À Hanoi et à Hô Chi Minh-Ville, les comportements et les préférences concernant les seringues variaient, selon une évaluation réalisée par le PSI en 2011. Dans le cadre de l’étude réalisée à Hanoï, il a été demandé aux usagers de drogues qui n’avaient pas accès aux LDSS avant la mise en place du projet pilote de tester et de donner leur avis sur une LDSS fabriquée par la société allemande Braun, qui produit des seringues baptisées Omnican.

« Je l’apprécie parce qu’elle est petite », a dit une usagère de drogues interrogée dans le cadre de l’étude. « Je peux la mettre n’importe où, par exemple dans mon porte-feuille, donc je me sens en sécurité lorsque je l’ai sur moi ».

D’autres participants à l’étude ont indiqué qu’ils l’appréciaient, car l’aiguille pouvait être détachée de la seringue lorsque celle-ci était bloquée, ce qui permettait d’éviter toute perte de drogue. L’aiguille de grande qualité a également été préférée, car elle était bien pointue et ne laissait pas de cicatrices. En revanche, les usagers qui préfèrent se piquer dans la veine fémorale, au niveau de l’aine, trouvaient que l’aiguille plus courte n’était pas suffisamment longue. Certains usagers ont indiqué que la seringue de 1ml était trop petite pour mélanger des drogues.

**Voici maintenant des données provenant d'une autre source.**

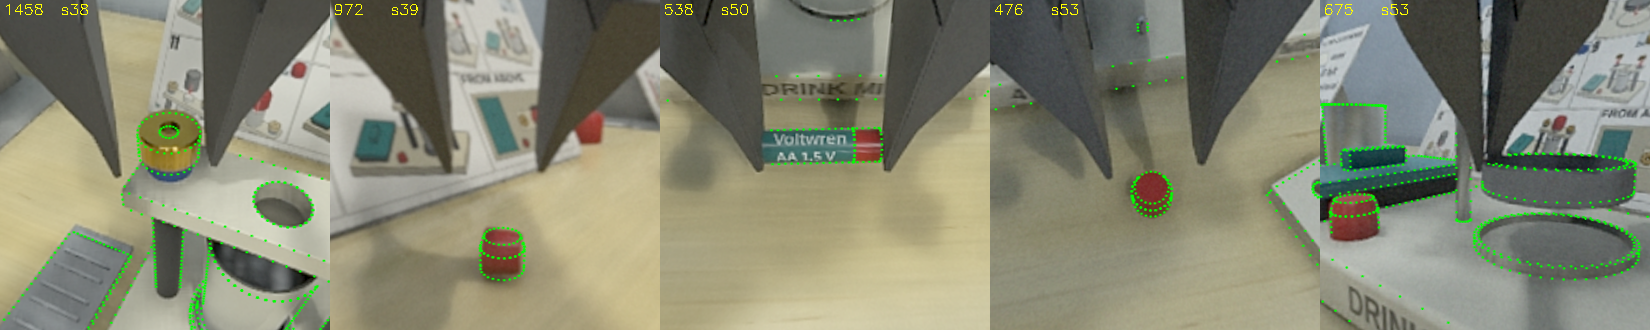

« Si on ne la secoue pas, la drogue ne peut pas se dissoudre. La qualité de la drogue est donc différente, avant elle se dissolvait tout de suite, mais je dois secouer pendant un long moment, car il faut de la place pour qu’elle se dissolve entièrement », a dit un usager de drogue.

Il ne s’agit pas seulement d’un problème de demande, mais aussi d’offre, a dit M. Gray de PSI. Les fabricants sont installés aux quatre coins du monde et l’amélioration de la chaîne de distribution constituera une tache « colossale », a-t-il dit. La seringue la plus communément vendue au Vietnam est une seringue standard de 3 ml utilisée dans les centres de soins de santé, qui peut être fabriquée dans le pays.

« Les critiques disent que l’on ne pourra pas convaincre tout le monde de choisir les LDSS. Je nie que cela soit une raison pour ne pas travailler sur la question », a-t-il dit. « Si l’on peut convaincre 10 pour cent des usagers de drogue de choisir des LDSS, par exemple, cela vaudra quand même la peine de le faire, car si les études réalisées en laboratoire sont justes, nous pourrions réduire la transmission du VIH et d’autres virus à diffusion hématogène de manière importante – même si ne fournirions pas une solution à chaque usager de drogue dans le monde ».

Selon les estimations, 15,9 millions de personnes s’injectent des drogues dans le monde, et jusqu’à trois millions d’entre elles sont infectées par le VIH.